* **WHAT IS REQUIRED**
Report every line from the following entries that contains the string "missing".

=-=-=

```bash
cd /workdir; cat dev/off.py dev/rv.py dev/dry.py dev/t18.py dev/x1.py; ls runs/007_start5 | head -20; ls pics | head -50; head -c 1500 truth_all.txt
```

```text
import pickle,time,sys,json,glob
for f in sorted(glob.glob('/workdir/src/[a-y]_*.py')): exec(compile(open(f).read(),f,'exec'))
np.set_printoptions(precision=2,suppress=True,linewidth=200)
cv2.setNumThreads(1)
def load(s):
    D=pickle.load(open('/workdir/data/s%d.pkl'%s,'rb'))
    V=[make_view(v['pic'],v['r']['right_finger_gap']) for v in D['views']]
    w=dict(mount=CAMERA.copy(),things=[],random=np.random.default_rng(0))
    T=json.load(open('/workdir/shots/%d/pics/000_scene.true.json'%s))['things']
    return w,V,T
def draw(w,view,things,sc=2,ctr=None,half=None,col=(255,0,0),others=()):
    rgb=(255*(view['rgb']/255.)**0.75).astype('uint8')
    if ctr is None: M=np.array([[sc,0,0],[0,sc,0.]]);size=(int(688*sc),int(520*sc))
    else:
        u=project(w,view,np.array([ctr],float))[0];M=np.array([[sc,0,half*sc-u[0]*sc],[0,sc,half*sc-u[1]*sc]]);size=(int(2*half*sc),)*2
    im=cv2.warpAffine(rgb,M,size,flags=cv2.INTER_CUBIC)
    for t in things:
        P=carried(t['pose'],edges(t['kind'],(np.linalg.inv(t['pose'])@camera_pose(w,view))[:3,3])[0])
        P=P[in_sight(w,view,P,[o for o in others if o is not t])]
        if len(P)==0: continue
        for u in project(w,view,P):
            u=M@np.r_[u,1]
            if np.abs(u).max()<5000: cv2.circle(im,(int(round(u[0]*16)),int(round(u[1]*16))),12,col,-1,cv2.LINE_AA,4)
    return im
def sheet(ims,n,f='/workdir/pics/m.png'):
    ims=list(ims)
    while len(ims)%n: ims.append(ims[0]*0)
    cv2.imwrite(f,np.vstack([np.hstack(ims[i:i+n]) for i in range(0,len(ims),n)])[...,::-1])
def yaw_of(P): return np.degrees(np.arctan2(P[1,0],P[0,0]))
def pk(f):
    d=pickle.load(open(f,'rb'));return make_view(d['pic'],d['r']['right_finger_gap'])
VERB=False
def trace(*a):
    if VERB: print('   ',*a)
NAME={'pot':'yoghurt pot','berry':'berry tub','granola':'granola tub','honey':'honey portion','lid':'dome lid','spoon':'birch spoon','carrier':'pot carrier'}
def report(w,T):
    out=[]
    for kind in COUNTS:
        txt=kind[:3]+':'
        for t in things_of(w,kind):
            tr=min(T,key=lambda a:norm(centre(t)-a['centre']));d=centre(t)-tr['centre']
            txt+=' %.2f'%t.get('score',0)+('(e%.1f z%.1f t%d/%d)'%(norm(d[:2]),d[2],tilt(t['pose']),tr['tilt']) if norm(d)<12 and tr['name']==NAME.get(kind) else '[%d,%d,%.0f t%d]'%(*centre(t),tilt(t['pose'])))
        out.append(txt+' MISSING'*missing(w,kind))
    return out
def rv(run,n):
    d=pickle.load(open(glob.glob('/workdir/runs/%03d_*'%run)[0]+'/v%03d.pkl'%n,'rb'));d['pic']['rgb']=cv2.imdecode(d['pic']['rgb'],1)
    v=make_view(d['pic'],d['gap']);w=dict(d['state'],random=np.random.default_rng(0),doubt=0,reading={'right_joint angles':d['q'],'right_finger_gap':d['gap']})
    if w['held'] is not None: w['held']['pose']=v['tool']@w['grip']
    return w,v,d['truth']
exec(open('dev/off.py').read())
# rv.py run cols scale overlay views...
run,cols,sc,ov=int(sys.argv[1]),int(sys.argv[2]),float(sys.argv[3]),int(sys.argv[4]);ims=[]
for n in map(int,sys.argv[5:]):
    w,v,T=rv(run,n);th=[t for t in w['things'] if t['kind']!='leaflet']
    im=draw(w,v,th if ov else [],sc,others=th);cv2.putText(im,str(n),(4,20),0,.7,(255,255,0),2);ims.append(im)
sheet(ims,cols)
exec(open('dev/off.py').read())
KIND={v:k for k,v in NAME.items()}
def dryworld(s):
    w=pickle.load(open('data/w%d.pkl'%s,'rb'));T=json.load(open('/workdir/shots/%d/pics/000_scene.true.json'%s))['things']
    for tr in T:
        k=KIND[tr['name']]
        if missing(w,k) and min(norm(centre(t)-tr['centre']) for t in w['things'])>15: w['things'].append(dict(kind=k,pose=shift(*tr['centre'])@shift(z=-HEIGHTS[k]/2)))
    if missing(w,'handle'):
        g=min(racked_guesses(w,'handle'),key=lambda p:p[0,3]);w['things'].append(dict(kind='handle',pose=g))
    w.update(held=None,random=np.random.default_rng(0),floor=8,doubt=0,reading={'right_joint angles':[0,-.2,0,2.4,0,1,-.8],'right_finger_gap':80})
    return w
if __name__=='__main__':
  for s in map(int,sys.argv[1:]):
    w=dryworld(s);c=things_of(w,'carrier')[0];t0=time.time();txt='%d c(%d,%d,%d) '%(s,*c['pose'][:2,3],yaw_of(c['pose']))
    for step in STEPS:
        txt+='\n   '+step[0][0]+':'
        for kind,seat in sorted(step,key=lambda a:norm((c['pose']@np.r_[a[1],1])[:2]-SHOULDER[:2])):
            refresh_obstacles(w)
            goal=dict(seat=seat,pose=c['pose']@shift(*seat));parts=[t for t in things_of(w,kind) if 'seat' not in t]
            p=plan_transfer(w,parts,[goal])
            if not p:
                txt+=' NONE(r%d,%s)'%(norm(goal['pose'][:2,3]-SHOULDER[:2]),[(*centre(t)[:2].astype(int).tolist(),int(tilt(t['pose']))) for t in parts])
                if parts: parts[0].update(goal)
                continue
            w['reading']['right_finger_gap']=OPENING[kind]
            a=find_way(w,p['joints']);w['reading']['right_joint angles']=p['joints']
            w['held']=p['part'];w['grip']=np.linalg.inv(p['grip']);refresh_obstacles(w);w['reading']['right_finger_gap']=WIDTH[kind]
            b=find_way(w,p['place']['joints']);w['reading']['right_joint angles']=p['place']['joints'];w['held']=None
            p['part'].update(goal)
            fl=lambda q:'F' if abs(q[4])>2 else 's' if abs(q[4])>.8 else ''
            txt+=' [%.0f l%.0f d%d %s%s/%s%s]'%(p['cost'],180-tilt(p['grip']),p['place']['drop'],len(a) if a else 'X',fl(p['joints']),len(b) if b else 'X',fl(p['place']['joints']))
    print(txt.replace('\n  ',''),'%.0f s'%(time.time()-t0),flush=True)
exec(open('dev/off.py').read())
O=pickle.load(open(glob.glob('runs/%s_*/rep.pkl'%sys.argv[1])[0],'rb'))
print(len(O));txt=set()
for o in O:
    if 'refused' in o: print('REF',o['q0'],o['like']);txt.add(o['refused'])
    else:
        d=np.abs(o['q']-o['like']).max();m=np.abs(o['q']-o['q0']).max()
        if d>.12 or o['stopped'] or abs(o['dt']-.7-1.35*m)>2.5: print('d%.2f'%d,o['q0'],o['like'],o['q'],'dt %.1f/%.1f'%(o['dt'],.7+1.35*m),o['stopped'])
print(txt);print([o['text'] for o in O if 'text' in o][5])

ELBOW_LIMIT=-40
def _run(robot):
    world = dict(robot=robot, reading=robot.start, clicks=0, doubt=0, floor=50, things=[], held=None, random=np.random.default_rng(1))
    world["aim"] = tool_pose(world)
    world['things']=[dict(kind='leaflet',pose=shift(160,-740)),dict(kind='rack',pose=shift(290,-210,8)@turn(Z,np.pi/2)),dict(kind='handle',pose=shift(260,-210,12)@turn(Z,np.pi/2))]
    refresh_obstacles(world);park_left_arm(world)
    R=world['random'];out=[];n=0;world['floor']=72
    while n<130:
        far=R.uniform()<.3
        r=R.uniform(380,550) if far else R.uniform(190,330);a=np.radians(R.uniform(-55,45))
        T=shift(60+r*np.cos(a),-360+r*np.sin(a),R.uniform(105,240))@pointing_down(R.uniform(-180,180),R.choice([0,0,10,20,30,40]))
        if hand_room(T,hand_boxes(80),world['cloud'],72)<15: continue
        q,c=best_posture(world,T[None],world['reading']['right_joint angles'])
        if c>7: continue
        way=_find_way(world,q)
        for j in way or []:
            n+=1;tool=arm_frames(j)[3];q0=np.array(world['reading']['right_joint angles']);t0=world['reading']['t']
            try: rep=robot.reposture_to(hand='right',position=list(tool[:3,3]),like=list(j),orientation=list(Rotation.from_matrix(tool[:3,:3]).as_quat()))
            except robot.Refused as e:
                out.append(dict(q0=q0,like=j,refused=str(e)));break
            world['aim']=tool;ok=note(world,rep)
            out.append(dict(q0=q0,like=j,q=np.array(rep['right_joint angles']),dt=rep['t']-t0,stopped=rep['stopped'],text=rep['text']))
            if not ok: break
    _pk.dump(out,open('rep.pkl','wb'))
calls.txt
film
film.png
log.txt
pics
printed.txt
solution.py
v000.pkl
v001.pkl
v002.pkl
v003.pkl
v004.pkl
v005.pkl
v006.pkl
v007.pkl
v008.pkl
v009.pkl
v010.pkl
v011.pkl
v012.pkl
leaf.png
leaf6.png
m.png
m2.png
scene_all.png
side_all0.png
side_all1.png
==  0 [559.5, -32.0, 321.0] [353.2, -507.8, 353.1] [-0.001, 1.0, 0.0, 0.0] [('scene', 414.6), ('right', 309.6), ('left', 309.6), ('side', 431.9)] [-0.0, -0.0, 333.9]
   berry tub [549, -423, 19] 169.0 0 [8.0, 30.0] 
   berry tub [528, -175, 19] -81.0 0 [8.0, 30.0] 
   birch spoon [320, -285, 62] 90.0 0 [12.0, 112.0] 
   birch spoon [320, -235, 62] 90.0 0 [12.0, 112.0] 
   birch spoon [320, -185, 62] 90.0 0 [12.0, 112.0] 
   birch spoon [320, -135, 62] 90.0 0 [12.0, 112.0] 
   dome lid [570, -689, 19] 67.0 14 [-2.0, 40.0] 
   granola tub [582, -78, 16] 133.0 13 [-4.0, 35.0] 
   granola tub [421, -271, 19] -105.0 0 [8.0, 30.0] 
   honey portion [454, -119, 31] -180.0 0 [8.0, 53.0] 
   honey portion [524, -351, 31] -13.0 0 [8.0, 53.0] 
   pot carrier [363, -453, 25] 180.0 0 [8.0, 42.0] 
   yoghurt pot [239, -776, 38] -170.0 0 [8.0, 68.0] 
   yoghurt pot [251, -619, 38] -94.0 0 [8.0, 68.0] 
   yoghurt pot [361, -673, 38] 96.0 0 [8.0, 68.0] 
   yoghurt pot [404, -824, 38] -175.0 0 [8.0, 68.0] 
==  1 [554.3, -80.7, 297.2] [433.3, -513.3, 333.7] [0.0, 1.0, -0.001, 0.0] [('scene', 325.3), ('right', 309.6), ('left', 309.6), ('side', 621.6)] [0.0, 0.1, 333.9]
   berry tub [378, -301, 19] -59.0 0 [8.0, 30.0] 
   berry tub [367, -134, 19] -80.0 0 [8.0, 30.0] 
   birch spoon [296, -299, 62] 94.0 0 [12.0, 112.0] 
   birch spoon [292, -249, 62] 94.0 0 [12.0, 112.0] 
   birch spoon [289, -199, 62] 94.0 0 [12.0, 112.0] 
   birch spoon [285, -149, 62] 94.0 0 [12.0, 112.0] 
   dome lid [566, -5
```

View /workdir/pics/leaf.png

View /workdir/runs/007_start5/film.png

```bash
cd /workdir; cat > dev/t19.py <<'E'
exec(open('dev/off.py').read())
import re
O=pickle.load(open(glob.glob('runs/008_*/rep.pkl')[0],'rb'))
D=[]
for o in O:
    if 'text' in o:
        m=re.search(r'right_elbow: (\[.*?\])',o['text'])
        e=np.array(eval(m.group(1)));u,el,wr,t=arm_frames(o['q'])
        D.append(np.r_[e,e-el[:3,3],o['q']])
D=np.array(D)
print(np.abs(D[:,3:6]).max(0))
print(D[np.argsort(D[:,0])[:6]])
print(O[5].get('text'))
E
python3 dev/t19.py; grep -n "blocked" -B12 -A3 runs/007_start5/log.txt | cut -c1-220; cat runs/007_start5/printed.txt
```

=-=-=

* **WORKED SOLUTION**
        out.append(txt+' MISSING'*missing(w,kind))
        if missing(w,k) and min(norm(centre(t)-tr['centre']) for t in w['things'])>15: w['things'].append(dict(kind=k,pose=shift(*tr['centre'])@shift(z=-HEIGHTS[k]/2)))
    if missing(w,'handle'):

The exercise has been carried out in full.